Clinical Trials and Research

Debio 0123 is currently being studied in several clinical trials:

1. Glioblastoma Study: A phase 1/2 trial is investigating Debio 0123 in combination with temozolomide (TMZ) for patients with recurrent or newly diagnosed glioblastoma^[1]. This study aims to:
   • Determine the safety and tolerability of the combination
   • Find the appropriate dose for further investigation
   • Assess the drug’s effectiveness against glioblastoma
2. Advanced Solid Tumors Study (MYTHIC): A phase 1/1b trial is examining Debio 0123 alone and in combination with other drugs for patients with advanced solid tumors^[2]. This study focuses on:
   • Evaluating the safety and tolerability of Debio 0123
   • Determining the best dose and schedule for treatment
   • Assessing the drug’s effectiveness against various types of solid tumors

Administration and Dosage

Debio 0123 is administered orally in the form of hard capsules^[1][2]. The exact dosage and schedule are still being determined through the ongoing clinical trials. Patients participating in these studies will receive specific instructions from their healthcare providers regarding how and when to take the medication.

Potential Side Effects

As Debio 0123 is still in the investigational stage, the full range of potential side effects is not yet known. The clinical trials are designed to assess the safety profile of the drug and identify any adverse events. Some general side effects that are being monitored include:

• Changes in blood cell counts
• Liver function abnormalities
• Gastrointestinal issues
• Fatigue
• Potential effects on heart rhythm (QT interval prolongation)^[2]

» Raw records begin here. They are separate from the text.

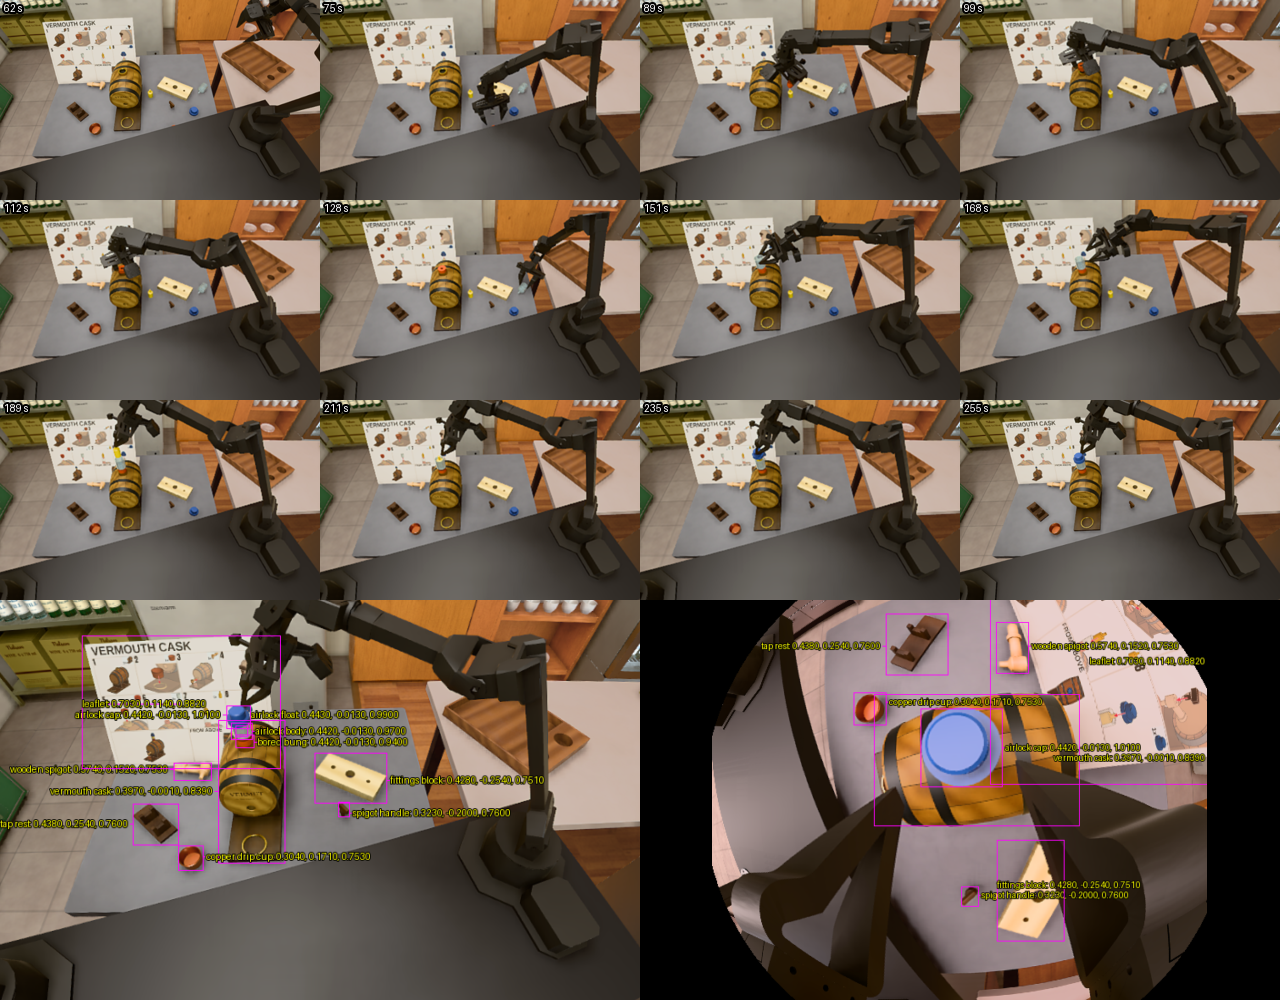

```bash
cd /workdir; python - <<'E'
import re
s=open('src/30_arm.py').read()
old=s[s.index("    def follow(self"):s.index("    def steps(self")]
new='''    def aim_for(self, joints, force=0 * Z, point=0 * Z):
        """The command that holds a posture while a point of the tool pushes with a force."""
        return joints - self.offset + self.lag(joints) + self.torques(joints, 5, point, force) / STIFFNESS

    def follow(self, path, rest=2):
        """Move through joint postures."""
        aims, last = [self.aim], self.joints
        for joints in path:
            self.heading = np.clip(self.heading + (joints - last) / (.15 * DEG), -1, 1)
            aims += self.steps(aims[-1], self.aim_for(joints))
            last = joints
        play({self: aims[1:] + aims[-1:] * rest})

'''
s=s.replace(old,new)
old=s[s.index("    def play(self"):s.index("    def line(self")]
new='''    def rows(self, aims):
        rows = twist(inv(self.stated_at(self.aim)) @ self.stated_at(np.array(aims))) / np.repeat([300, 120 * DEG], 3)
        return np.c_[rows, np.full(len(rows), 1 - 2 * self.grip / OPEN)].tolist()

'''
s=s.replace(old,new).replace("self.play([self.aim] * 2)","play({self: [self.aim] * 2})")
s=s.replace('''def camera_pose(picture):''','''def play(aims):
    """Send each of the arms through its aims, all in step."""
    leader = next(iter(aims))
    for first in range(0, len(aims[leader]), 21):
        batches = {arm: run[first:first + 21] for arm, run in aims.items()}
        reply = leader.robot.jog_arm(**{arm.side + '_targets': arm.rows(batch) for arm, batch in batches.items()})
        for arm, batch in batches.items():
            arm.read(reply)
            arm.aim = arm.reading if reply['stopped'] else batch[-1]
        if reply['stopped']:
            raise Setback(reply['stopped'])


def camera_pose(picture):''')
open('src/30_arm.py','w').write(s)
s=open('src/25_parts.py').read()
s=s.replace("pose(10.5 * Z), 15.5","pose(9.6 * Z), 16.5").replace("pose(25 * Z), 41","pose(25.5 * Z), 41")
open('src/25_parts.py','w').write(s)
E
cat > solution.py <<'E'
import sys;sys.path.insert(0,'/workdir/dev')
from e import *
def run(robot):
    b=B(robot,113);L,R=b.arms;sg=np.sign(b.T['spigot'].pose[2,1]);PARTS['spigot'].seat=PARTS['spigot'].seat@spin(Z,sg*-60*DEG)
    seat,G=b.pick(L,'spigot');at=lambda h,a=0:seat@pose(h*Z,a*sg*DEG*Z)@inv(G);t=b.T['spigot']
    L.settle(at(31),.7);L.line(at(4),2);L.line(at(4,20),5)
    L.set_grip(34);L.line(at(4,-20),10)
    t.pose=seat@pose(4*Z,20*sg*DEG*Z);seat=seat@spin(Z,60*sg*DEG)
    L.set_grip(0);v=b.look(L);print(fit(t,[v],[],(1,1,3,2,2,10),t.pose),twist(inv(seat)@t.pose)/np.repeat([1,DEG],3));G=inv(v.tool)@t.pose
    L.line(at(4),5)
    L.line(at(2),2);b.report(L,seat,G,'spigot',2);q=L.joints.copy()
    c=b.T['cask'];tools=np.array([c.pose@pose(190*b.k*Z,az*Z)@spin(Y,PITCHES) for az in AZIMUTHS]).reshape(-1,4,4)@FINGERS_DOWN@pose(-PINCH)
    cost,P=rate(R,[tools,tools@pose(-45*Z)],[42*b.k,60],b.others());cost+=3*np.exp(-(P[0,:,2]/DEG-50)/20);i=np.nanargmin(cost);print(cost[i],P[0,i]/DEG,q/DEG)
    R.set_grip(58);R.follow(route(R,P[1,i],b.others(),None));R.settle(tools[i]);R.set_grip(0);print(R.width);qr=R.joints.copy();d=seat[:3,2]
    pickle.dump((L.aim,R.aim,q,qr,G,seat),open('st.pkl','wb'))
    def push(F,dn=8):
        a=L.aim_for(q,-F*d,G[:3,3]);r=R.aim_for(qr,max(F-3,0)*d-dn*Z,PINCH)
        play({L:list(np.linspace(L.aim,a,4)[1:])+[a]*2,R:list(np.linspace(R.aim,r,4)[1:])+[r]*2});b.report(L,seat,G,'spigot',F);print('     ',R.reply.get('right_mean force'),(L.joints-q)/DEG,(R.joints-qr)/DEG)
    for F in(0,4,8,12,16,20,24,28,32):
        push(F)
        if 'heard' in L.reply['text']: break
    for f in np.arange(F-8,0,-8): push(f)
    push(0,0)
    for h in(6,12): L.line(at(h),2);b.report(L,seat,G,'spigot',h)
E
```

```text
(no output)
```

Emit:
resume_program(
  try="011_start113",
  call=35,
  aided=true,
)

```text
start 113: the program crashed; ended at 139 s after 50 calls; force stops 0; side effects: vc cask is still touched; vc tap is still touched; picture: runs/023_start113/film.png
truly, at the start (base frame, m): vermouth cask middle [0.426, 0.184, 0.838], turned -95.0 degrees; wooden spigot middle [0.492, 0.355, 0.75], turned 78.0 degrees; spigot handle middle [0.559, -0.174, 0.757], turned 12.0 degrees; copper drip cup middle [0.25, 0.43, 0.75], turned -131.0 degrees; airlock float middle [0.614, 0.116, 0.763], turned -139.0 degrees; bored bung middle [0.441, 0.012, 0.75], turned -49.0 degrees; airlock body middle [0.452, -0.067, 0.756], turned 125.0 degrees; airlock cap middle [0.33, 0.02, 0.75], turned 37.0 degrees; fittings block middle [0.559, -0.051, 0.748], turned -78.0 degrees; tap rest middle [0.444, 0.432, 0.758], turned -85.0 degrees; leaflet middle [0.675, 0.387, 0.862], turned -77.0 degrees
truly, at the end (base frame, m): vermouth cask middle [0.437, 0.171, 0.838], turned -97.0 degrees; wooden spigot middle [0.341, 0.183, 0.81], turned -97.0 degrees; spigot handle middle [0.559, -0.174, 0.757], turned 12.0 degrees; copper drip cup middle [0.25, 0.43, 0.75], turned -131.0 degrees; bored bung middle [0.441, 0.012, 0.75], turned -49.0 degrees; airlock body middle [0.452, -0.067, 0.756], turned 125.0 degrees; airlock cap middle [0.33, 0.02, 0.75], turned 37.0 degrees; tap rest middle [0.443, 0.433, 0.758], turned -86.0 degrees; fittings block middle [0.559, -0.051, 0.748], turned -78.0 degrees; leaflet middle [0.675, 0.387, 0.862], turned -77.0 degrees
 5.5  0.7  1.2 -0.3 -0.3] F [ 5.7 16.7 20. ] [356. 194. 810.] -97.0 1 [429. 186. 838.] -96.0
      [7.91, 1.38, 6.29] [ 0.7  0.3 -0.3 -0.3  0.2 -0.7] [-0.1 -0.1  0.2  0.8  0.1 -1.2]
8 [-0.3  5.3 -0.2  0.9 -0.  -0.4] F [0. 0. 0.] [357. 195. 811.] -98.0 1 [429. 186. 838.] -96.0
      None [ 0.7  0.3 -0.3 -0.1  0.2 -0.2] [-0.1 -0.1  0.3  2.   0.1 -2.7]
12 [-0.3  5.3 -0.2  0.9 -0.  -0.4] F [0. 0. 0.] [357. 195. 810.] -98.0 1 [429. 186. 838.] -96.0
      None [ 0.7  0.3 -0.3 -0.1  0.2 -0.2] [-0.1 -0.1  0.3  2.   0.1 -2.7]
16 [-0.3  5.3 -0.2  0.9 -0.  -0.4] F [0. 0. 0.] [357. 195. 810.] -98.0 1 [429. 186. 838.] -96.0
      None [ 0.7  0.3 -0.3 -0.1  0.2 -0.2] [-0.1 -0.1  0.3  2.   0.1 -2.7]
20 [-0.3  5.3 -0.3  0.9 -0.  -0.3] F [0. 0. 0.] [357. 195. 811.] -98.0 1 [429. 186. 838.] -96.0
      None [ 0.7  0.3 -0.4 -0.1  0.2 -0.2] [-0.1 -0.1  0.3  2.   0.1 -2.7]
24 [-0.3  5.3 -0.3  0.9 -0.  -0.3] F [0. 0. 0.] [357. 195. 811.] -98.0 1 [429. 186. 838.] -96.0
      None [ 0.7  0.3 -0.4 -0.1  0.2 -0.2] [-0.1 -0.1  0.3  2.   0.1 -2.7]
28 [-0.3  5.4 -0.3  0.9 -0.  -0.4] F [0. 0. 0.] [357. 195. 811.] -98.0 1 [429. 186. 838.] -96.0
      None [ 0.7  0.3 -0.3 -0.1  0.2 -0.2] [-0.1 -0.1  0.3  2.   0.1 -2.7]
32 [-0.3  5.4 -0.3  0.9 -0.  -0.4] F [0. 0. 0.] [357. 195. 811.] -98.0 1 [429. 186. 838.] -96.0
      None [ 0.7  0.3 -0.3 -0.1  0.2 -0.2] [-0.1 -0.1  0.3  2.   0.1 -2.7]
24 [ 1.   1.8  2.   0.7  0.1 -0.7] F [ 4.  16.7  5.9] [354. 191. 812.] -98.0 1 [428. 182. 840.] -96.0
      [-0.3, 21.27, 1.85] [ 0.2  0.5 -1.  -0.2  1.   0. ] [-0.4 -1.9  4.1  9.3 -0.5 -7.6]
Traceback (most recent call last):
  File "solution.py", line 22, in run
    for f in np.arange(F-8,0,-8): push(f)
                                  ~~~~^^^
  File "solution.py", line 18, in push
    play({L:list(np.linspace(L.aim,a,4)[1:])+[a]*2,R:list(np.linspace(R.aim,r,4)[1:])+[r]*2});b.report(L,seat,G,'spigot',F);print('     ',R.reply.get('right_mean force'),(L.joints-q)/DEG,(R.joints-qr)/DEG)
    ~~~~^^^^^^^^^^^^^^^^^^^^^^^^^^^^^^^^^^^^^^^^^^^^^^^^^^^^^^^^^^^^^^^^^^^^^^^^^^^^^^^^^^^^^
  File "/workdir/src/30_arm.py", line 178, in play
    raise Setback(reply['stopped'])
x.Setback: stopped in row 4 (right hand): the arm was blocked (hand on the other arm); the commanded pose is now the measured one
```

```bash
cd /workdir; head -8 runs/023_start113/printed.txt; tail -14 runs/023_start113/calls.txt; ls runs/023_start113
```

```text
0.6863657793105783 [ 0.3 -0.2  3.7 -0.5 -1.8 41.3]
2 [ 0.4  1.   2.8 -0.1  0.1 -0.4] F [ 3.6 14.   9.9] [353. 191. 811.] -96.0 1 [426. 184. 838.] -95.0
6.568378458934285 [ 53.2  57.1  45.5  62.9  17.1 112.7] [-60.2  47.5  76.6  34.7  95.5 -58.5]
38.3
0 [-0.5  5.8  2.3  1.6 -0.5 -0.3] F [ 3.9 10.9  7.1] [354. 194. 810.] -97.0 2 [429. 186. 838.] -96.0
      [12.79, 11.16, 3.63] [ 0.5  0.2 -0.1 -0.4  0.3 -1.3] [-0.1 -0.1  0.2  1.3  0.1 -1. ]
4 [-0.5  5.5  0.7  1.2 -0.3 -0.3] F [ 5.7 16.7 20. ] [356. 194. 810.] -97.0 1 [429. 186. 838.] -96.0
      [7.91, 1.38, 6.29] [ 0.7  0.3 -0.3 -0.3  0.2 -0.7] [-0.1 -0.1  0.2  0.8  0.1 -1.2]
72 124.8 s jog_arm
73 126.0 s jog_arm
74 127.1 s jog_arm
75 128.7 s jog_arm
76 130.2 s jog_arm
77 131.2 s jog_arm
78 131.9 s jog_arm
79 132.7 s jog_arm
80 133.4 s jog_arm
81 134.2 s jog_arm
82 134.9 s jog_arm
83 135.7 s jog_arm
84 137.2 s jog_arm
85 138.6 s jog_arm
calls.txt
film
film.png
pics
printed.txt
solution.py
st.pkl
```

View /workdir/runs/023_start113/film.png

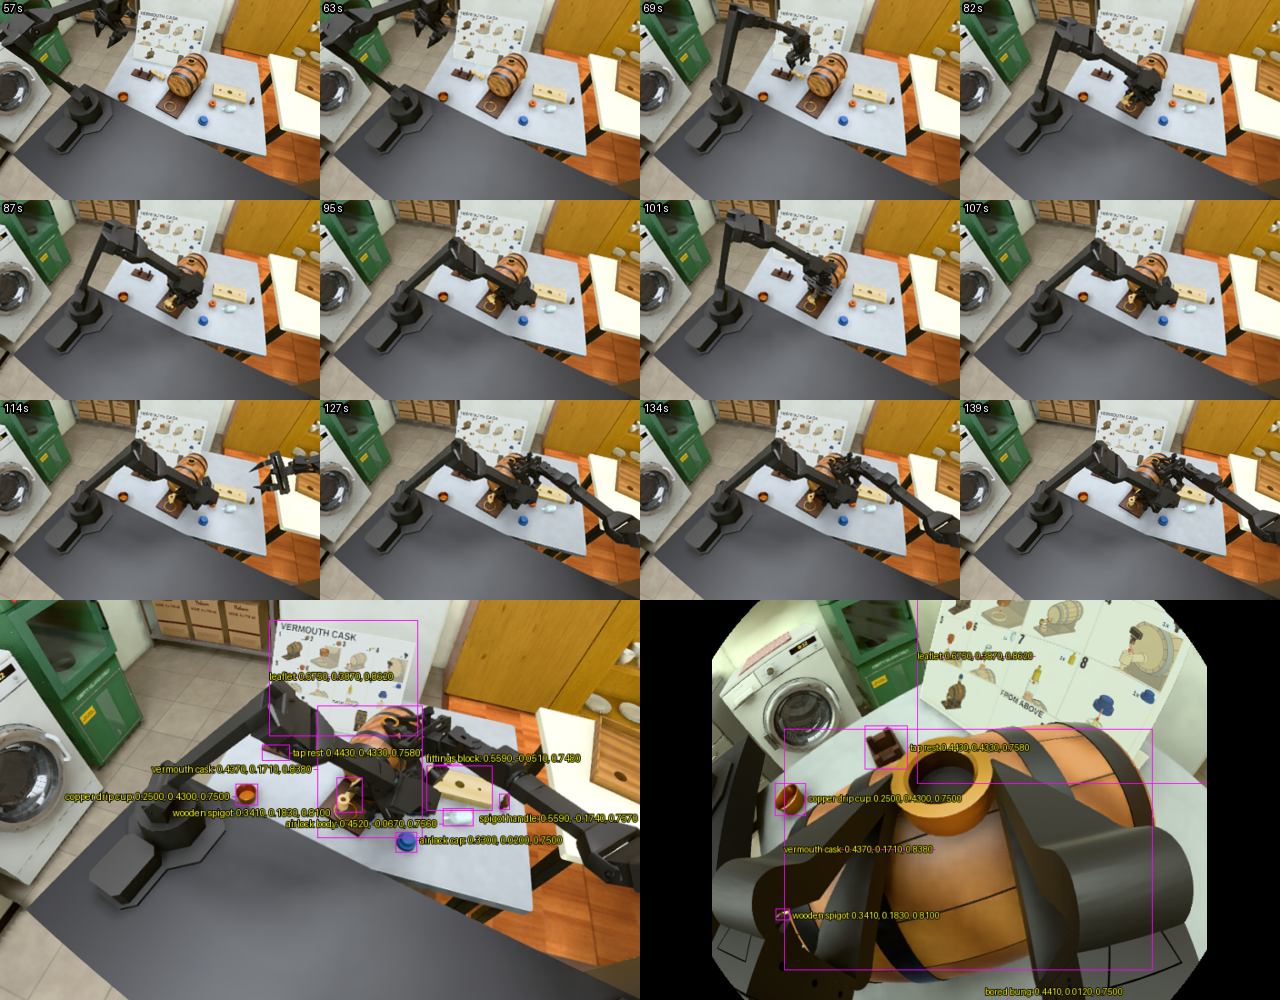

It’s important to note that patients participating in clinical trials are closely monitored for any side effects, and the researchers take necessary precautions to ensure patient safety.

Conclusion

Debio 0123 represents a promising new approach in the treatment of advanced solid tumors, particularly those with specific genetic characteristics. While still in the investigational stage, the ongoing clinical trials aim to establish its safety and efficacy. Patients with eligible conditions who have exhausted standard treatment options may want to discuss with their oncologists whether participating in a clinical trial involving Debio 0123 could be appropriate for their situation.